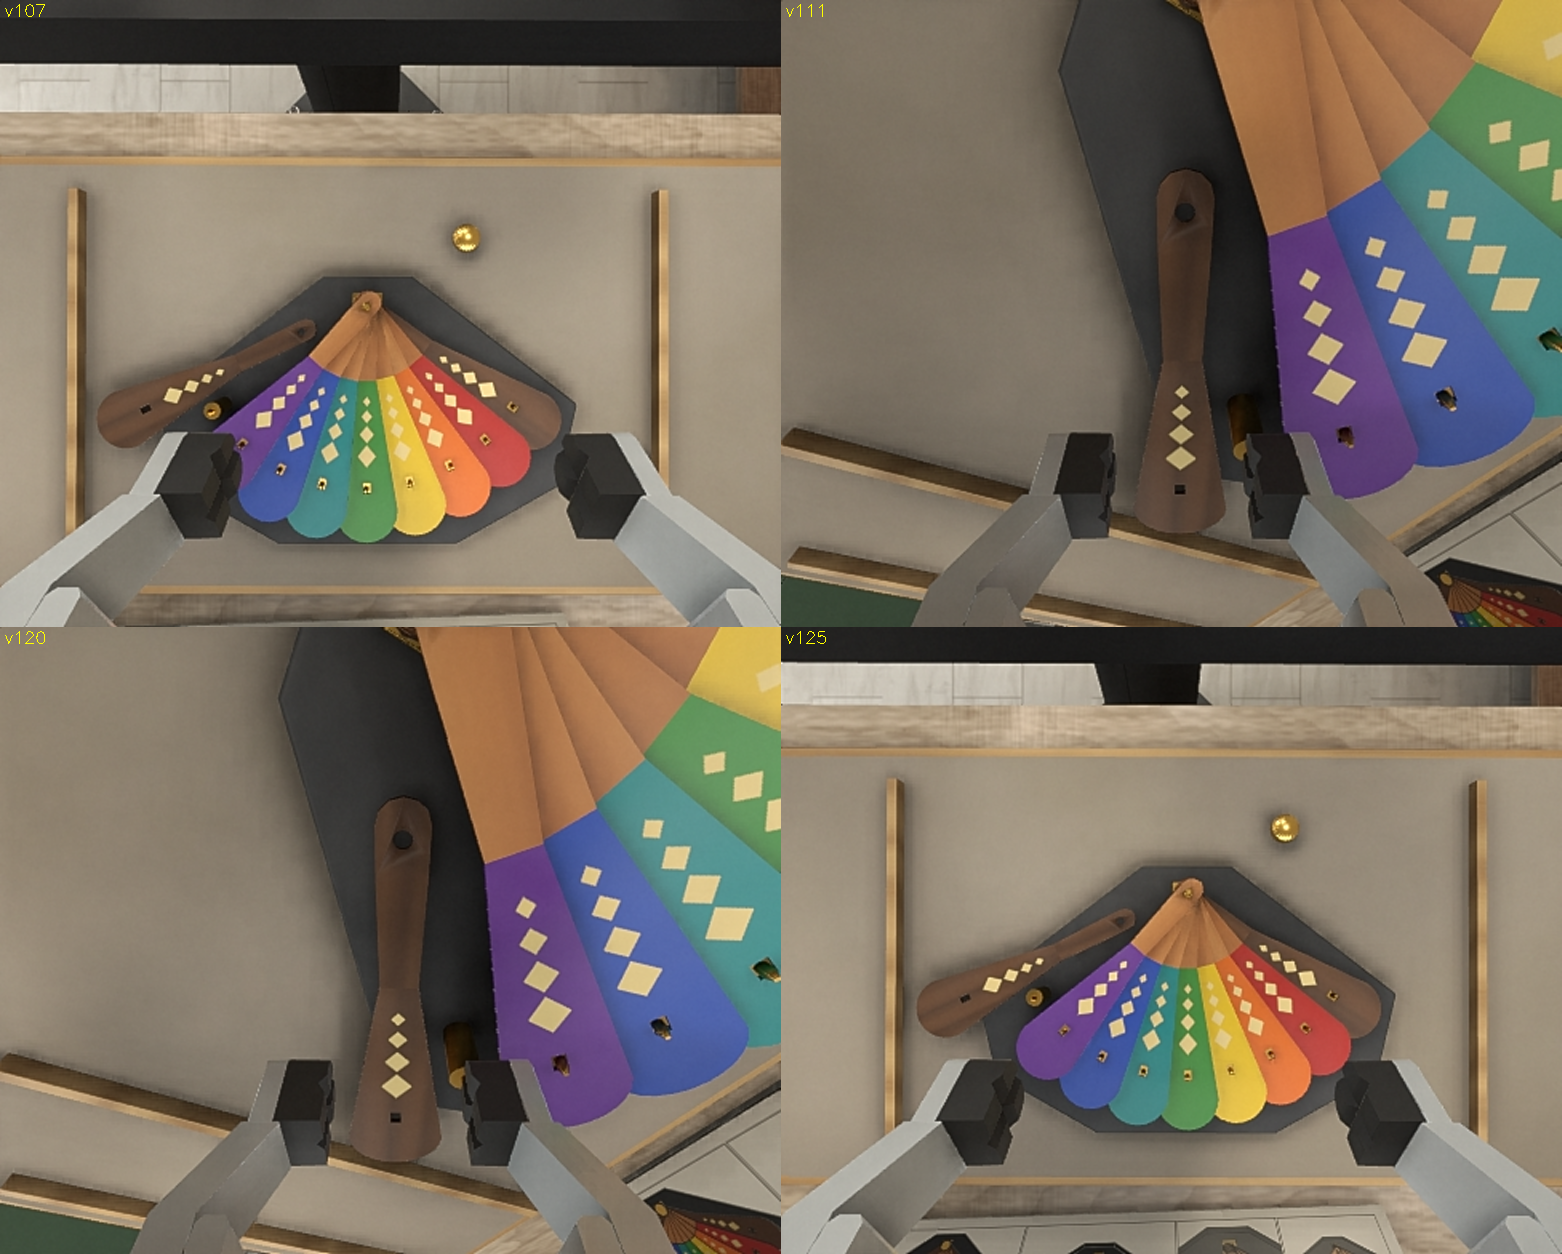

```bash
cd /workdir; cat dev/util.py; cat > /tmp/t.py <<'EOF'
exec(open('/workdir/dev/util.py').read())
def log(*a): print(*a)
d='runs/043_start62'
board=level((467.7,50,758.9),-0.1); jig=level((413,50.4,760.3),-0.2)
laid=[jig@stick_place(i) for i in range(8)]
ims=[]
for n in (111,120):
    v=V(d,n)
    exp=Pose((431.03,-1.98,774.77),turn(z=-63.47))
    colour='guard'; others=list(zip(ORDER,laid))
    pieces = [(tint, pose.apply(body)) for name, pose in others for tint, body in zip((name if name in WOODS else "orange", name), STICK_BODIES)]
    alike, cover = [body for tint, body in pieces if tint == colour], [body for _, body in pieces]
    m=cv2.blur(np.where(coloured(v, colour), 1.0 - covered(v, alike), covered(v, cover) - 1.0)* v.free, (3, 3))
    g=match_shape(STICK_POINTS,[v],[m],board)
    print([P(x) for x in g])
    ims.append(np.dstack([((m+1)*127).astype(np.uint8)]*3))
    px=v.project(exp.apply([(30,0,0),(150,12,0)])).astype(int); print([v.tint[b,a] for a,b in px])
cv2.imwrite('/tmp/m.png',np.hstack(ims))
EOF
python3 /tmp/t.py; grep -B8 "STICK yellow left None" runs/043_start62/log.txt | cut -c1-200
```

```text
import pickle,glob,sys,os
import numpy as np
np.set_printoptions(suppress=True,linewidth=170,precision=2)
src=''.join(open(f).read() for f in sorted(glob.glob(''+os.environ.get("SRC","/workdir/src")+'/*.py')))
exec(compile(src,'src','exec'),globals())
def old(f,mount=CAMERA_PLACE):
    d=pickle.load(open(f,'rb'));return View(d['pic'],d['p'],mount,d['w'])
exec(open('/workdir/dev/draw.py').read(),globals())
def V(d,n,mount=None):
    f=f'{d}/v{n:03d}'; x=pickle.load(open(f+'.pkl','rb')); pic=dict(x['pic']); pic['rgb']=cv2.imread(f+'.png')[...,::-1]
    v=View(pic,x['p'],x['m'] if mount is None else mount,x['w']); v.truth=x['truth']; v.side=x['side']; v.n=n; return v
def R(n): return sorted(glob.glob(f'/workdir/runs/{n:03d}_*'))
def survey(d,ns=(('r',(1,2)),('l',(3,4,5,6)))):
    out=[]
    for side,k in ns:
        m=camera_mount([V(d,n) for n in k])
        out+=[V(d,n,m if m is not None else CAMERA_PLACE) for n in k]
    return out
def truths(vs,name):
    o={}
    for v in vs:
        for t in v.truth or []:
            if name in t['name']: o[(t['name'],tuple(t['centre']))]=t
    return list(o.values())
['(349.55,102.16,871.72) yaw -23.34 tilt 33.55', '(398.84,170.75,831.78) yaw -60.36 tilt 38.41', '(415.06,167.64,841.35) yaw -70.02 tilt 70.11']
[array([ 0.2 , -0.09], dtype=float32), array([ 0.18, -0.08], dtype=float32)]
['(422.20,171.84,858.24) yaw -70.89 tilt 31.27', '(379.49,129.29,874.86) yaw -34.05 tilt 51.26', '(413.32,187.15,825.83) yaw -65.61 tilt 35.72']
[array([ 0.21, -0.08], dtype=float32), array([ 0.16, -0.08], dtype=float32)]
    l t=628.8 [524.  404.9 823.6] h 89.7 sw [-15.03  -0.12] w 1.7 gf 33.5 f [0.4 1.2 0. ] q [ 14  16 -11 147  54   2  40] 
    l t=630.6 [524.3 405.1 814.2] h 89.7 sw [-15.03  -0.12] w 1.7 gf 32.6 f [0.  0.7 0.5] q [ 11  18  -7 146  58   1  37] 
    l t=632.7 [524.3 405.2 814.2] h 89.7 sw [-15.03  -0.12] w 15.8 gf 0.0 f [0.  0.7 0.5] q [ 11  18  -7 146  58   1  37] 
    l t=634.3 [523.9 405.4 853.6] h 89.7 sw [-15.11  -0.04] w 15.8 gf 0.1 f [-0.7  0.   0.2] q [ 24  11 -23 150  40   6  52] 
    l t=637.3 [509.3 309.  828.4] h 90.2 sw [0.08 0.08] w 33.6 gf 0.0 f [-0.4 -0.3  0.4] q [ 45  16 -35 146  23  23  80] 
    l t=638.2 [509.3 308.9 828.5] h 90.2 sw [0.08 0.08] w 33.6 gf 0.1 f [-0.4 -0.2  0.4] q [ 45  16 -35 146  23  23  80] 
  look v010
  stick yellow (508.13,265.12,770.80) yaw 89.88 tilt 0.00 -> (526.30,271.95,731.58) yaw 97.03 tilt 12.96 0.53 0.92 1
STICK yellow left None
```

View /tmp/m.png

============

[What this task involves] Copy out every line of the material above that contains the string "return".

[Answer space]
    d=pickle.load(open(f,'rb'));return View(d['pic'],d['p'],mount,d['w'])
    v=View(pic,x['p'],x['m'] if mount is None else mount,x['w']); v.truth=x['truth']; v.side=x['side']; v.n=n; return v
def R(n): return sorted(glob.glob(f'/workdir/runs/{n:03d}_*'))
    return out
    return list(o.values())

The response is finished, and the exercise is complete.